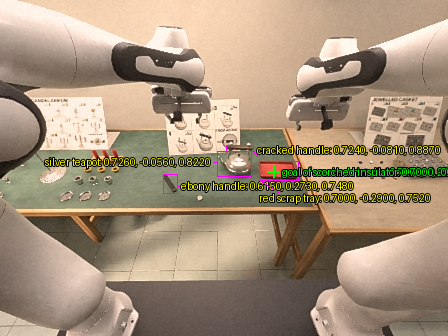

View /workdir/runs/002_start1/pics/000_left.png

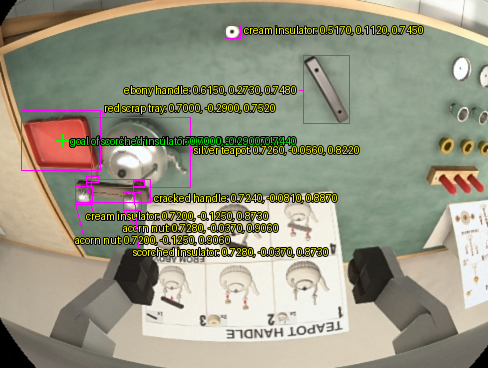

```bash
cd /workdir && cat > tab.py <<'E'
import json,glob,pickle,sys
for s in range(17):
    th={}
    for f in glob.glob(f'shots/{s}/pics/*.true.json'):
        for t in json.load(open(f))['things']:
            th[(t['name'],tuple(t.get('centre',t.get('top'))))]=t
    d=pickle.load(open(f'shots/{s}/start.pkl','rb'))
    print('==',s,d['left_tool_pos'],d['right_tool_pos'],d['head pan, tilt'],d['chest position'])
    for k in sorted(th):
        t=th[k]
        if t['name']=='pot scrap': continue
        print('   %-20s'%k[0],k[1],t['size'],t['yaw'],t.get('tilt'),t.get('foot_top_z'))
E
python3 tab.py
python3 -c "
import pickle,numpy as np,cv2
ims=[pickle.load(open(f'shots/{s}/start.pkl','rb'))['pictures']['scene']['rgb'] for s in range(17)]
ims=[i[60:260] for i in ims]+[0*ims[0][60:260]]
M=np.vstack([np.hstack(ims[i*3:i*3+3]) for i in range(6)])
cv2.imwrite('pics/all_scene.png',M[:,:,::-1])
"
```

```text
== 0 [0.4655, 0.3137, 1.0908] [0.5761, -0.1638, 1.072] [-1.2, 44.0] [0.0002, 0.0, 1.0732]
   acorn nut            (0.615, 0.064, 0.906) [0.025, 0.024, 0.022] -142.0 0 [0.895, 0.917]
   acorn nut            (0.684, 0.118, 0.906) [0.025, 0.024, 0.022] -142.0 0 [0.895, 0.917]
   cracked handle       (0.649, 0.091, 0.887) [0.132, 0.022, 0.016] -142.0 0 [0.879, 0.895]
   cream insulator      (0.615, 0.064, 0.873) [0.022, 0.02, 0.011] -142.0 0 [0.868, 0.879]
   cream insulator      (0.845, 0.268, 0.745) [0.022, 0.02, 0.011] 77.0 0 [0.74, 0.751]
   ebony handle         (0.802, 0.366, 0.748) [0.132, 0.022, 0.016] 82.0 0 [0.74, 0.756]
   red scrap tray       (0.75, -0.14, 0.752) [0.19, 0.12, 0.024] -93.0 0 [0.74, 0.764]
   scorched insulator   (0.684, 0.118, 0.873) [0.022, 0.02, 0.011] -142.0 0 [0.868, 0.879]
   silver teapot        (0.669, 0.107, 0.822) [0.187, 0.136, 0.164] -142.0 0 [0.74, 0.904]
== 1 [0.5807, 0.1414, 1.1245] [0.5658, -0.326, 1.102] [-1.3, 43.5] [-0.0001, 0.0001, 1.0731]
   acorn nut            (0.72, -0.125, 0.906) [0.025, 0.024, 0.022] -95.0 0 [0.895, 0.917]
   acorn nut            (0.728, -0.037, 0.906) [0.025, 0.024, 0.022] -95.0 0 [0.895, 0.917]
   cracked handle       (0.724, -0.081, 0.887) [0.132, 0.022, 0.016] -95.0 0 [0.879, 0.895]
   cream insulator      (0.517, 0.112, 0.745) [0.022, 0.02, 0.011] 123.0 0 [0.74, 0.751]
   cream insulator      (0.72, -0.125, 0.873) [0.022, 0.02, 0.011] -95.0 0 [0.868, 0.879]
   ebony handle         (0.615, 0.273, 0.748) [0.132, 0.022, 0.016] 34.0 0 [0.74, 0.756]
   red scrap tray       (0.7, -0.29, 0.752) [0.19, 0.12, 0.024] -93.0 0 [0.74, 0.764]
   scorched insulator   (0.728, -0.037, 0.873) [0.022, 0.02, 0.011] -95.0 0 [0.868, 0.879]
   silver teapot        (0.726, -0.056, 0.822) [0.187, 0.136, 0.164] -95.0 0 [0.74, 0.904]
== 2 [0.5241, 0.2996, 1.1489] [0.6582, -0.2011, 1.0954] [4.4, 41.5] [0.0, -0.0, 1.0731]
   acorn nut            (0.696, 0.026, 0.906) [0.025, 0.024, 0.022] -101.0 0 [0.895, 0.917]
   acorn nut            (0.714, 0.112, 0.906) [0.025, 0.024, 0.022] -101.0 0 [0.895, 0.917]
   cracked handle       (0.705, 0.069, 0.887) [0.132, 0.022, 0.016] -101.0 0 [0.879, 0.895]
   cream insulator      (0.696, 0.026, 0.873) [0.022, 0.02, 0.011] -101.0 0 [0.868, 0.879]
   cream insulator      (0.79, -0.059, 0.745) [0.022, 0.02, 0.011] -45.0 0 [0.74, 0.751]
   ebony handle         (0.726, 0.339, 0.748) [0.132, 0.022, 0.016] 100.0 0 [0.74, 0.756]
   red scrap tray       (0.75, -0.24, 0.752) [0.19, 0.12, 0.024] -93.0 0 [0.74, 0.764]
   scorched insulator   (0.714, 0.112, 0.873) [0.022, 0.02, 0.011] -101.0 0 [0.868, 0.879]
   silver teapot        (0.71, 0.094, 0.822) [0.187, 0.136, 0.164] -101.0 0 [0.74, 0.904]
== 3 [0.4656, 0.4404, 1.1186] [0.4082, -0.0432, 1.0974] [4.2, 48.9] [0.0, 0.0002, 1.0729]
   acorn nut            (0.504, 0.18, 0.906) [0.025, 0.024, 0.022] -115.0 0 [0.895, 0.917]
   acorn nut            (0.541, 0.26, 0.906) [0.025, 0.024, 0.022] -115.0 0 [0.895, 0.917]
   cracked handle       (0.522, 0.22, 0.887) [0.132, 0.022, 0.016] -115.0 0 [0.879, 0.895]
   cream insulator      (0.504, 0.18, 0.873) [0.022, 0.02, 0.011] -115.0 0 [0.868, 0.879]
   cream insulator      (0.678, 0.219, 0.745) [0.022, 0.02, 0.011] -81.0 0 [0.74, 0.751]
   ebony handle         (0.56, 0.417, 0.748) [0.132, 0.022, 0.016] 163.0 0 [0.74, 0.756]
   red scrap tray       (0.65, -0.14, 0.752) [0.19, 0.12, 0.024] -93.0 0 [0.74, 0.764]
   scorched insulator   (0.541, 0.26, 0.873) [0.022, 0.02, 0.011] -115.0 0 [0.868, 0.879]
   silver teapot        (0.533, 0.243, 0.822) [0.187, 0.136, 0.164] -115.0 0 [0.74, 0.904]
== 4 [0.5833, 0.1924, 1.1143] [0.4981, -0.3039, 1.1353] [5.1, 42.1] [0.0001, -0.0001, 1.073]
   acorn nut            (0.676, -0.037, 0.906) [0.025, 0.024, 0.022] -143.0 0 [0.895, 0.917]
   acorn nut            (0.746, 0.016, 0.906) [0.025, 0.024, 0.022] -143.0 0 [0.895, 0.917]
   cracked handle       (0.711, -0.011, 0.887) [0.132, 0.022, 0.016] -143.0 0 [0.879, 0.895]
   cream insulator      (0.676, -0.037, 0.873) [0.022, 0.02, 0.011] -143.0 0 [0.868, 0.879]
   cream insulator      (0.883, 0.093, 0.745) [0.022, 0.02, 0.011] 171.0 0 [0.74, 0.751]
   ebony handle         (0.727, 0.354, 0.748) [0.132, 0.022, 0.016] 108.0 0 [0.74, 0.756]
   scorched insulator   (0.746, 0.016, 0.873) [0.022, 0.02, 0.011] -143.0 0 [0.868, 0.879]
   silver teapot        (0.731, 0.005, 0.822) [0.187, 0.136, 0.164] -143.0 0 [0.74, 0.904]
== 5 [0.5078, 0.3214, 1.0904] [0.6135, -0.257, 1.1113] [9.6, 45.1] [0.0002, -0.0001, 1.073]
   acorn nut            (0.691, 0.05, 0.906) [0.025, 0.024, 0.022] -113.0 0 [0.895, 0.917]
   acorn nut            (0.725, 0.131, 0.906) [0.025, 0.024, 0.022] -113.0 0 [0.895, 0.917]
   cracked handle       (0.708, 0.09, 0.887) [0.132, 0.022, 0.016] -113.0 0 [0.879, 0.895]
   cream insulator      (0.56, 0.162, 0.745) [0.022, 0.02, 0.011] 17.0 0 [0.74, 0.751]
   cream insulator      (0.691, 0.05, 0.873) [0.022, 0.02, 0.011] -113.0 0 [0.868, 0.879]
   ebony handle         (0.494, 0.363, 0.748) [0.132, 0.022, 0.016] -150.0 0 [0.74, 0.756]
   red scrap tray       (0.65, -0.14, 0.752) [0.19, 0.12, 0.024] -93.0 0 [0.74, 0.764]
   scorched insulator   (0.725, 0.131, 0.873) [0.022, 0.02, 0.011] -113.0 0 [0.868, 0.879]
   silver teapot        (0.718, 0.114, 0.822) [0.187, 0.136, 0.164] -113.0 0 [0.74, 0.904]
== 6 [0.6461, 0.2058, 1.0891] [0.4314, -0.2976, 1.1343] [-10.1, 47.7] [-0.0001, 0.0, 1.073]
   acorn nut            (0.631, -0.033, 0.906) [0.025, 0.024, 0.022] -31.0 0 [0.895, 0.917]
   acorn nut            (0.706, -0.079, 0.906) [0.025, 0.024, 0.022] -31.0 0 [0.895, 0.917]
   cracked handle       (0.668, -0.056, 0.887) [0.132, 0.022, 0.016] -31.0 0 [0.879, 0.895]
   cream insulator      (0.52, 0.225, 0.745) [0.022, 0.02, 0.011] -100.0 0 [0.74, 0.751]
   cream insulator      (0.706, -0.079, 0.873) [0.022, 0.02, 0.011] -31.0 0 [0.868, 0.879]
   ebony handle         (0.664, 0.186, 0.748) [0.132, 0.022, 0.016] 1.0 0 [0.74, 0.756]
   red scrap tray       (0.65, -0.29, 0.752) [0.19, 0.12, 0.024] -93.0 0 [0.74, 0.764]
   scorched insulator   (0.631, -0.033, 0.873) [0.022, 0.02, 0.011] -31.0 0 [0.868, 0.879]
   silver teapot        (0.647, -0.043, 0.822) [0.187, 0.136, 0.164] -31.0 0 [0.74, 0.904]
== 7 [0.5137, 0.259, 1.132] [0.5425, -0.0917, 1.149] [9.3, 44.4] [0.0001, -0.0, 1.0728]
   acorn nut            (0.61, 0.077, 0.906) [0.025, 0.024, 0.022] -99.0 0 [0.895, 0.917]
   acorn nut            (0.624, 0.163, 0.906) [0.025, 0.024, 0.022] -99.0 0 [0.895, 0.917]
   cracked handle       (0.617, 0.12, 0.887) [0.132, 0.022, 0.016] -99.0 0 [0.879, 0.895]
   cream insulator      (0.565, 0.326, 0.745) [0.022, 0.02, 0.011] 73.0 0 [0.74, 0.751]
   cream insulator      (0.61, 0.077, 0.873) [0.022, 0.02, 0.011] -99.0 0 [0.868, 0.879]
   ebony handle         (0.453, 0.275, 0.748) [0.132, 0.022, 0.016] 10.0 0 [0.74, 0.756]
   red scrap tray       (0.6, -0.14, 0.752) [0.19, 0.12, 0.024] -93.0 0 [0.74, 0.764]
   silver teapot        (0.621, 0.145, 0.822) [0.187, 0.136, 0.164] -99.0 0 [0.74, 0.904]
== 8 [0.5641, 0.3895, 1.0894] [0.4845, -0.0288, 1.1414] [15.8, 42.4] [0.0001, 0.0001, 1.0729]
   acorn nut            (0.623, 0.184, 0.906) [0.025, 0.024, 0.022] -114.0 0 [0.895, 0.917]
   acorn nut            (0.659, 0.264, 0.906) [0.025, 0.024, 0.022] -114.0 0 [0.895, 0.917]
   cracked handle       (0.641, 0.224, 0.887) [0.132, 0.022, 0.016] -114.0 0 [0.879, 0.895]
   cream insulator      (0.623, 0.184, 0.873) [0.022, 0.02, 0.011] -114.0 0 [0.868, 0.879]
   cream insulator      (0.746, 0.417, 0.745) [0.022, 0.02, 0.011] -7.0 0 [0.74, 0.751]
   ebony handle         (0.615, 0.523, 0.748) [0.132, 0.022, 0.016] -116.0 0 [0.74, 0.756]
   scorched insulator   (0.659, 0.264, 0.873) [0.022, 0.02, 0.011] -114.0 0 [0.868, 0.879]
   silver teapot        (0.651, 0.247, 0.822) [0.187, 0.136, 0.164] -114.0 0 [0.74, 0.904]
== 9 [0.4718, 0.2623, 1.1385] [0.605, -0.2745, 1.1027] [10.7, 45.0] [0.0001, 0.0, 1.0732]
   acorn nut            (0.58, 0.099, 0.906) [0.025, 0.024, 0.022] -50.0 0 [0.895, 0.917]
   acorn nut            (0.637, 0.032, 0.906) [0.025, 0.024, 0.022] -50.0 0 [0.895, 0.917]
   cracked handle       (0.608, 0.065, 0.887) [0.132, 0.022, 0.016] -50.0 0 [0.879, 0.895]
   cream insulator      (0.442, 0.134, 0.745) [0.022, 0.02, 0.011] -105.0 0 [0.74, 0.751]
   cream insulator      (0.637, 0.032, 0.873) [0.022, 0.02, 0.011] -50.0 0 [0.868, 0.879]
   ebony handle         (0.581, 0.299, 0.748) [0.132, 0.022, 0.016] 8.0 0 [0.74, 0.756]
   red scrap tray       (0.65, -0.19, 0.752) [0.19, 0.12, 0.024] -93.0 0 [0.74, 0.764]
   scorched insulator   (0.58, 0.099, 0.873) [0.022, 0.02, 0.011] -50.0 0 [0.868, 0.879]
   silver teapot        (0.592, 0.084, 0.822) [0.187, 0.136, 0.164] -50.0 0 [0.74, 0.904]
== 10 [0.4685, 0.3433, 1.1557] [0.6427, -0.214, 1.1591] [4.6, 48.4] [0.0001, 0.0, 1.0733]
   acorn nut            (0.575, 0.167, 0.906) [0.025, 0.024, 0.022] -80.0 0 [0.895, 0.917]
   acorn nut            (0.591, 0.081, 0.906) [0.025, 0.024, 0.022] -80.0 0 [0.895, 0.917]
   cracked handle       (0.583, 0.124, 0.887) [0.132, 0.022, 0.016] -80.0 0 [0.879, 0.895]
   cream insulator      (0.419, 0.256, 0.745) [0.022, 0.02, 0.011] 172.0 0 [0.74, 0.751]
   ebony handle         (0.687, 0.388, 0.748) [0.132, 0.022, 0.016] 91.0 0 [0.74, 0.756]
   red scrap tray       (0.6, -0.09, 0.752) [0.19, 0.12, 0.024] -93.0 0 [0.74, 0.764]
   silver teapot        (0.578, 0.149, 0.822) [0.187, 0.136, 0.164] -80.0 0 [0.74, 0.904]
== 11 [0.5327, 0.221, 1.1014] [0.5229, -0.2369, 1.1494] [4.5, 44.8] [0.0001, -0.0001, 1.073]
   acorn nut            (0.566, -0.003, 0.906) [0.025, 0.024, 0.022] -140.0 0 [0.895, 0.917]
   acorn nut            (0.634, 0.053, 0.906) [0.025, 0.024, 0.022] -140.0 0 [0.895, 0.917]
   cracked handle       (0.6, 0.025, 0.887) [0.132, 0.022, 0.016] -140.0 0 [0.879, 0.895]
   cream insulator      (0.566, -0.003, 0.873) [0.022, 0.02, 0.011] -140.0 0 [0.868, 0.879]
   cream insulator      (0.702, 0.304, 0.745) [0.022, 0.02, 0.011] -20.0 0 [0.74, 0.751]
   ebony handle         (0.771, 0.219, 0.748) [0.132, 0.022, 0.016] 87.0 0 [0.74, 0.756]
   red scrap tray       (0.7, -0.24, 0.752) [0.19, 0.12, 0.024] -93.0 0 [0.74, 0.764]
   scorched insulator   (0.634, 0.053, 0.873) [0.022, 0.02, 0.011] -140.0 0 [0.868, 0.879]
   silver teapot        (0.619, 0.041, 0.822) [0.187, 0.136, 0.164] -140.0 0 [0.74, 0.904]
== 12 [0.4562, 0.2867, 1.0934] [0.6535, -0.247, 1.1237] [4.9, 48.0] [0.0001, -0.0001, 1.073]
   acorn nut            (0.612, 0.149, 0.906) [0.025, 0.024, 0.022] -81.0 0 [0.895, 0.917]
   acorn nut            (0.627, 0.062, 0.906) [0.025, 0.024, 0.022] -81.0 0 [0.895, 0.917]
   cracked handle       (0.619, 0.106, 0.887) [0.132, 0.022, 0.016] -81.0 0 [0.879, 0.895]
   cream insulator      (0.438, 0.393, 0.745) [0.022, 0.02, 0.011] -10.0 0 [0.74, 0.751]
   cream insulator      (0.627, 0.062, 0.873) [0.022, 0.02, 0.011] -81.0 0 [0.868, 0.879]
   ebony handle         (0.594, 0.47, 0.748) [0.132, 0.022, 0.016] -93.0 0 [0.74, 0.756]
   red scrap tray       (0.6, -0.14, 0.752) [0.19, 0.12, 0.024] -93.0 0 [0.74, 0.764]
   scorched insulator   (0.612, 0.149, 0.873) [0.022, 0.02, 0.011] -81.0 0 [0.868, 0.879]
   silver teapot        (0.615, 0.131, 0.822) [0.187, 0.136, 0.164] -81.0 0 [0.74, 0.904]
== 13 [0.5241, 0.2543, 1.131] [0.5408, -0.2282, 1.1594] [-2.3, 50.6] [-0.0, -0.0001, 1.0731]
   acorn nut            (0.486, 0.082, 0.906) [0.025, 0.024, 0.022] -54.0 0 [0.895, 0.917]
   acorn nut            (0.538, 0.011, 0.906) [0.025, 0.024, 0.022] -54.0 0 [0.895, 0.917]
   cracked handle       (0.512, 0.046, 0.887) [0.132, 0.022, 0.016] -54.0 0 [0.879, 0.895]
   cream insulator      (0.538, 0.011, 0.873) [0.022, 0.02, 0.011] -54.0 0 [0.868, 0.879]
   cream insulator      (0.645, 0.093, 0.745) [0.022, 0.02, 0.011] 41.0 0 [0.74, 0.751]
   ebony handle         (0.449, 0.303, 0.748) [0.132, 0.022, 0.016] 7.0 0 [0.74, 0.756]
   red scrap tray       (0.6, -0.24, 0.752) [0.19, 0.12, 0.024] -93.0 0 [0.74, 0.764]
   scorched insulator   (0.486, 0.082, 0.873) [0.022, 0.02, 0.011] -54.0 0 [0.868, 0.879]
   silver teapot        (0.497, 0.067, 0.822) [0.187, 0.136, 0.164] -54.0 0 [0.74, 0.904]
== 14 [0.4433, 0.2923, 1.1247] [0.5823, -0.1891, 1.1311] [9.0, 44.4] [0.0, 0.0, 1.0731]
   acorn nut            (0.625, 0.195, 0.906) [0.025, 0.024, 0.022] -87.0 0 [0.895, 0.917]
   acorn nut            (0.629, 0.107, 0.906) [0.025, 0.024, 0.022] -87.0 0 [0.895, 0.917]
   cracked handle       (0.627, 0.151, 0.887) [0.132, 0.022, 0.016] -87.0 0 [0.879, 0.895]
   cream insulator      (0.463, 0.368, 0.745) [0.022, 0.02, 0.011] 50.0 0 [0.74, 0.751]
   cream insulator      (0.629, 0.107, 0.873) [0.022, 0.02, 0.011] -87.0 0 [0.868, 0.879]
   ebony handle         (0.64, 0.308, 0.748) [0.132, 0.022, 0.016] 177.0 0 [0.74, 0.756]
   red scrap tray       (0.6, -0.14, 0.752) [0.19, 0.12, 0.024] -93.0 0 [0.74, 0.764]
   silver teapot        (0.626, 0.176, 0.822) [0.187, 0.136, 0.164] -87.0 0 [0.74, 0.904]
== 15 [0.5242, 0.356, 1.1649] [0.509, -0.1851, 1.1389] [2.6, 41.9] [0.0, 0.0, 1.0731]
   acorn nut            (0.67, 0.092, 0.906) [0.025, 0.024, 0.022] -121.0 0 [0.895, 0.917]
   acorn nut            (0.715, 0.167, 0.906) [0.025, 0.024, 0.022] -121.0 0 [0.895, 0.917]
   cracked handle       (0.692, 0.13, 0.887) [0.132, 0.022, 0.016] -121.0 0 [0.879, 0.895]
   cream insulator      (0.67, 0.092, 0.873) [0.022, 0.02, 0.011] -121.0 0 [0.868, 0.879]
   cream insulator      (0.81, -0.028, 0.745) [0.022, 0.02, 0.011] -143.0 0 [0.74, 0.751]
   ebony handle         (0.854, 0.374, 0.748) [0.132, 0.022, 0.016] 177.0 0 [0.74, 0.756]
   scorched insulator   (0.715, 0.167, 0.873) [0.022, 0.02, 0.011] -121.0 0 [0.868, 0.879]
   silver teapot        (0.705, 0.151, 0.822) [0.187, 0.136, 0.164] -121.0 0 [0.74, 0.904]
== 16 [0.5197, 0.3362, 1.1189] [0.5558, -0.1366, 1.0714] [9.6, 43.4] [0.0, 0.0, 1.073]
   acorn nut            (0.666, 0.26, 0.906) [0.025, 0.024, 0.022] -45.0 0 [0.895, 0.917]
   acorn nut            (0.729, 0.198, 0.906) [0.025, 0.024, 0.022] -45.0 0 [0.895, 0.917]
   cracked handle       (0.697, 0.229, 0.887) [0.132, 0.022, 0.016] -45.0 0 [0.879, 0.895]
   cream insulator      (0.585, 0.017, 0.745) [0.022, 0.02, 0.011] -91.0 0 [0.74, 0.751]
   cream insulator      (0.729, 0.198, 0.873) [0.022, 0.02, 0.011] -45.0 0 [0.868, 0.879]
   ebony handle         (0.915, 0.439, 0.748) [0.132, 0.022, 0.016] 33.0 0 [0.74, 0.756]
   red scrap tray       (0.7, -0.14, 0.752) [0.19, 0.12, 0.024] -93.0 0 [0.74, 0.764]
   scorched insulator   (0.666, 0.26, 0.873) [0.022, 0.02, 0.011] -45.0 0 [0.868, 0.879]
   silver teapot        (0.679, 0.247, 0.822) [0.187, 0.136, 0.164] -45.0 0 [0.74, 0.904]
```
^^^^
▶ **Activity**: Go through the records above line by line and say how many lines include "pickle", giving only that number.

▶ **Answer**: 4